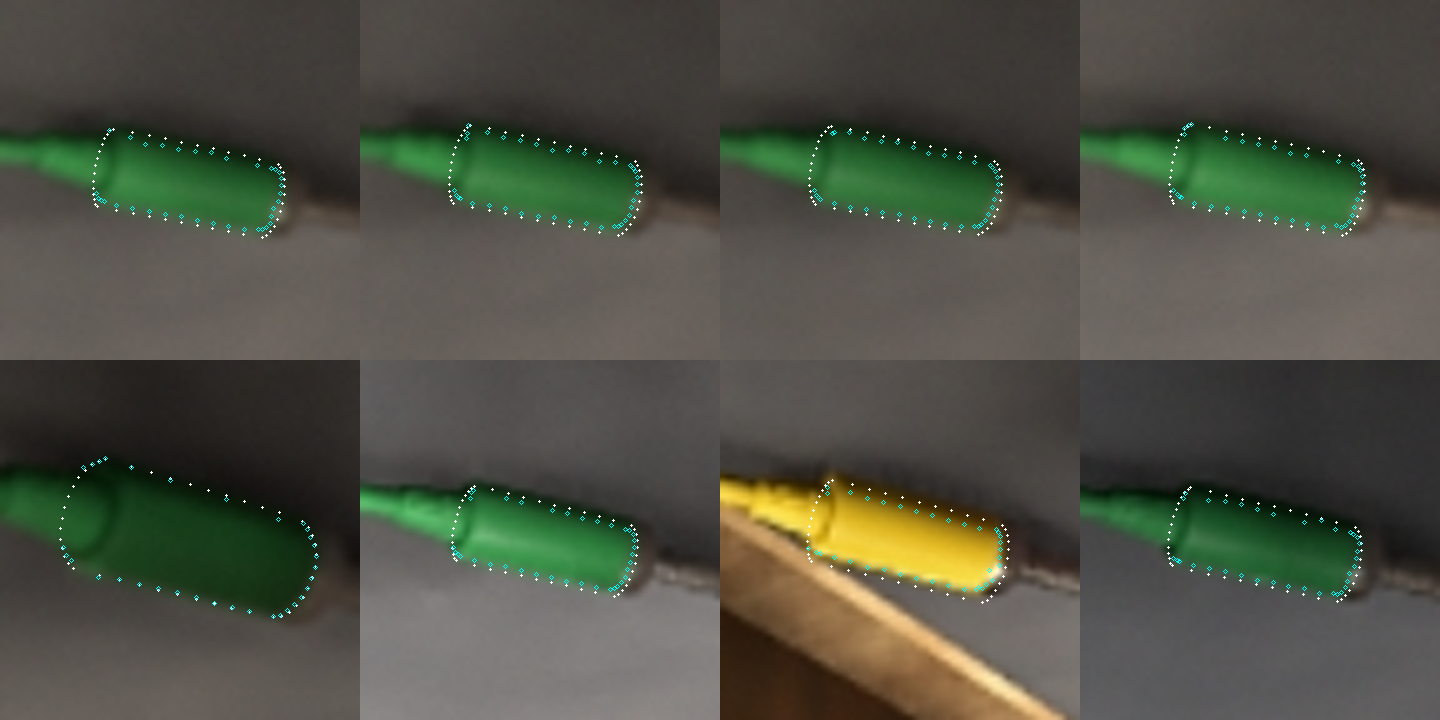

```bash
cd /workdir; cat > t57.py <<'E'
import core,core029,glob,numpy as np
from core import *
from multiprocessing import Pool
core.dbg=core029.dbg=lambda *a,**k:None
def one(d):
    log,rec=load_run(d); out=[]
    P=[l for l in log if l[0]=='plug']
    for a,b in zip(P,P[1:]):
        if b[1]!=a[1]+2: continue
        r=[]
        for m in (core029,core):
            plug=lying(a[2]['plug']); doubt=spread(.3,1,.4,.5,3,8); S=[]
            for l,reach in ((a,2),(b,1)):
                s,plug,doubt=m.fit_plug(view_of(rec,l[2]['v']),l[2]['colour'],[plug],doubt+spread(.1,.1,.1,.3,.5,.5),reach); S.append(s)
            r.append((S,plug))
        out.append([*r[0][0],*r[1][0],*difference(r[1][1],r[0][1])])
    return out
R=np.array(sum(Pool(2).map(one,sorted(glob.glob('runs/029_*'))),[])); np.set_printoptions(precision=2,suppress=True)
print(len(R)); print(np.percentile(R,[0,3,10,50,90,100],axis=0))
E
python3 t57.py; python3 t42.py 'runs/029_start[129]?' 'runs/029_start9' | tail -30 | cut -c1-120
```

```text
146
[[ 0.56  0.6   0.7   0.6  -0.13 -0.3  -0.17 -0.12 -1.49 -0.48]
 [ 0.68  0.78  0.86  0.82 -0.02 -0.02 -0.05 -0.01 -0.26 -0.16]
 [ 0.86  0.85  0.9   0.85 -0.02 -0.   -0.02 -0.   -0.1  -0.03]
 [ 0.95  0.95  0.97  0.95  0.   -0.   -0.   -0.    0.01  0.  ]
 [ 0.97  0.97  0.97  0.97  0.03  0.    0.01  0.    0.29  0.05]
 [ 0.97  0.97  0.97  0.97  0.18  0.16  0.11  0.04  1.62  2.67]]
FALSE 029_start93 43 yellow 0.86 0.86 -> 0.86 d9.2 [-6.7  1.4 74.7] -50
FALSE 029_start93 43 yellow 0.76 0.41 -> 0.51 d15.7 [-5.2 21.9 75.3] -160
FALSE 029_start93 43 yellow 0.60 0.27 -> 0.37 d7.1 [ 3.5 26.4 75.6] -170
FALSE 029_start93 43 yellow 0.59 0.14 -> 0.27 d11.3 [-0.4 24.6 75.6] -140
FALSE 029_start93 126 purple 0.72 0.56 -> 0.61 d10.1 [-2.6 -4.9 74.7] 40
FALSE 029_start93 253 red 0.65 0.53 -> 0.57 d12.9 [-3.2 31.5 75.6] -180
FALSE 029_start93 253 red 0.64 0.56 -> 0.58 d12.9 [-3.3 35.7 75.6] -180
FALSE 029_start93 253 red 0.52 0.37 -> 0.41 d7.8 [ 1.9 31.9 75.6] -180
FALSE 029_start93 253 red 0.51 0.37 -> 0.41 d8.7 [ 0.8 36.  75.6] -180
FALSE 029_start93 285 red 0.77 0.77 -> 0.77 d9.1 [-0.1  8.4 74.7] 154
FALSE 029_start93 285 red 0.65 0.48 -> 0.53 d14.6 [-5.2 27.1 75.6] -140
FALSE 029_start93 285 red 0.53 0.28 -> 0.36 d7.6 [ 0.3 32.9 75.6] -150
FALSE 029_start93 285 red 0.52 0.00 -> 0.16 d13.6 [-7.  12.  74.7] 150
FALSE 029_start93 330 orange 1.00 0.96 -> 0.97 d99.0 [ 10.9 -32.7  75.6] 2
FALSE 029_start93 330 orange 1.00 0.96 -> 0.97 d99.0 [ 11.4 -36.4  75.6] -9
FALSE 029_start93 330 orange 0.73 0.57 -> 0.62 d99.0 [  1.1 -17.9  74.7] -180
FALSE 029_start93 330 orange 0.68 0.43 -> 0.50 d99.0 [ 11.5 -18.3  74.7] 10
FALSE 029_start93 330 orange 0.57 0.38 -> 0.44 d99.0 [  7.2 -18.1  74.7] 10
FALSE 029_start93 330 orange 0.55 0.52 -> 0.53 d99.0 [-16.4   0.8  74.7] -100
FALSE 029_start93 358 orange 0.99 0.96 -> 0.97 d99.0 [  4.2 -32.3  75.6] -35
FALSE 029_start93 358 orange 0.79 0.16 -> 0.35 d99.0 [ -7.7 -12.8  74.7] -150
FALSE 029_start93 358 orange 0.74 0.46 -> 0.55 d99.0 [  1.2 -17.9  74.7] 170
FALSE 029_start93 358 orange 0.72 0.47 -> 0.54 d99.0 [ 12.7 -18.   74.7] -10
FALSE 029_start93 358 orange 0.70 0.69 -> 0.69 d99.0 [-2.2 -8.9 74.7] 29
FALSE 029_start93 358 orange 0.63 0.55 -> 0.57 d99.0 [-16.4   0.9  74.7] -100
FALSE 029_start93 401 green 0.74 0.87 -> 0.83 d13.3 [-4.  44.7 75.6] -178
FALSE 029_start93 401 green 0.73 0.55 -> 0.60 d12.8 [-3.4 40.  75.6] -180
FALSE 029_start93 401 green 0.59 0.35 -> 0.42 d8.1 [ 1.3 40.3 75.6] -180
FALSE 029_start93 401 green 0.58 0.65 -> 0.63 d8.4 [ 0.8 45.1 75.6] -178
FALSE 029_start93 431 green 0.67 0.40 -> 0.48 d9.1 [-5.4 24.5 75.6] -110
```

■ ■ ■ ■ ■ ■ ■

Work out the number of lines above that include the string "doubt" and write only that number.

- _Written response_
2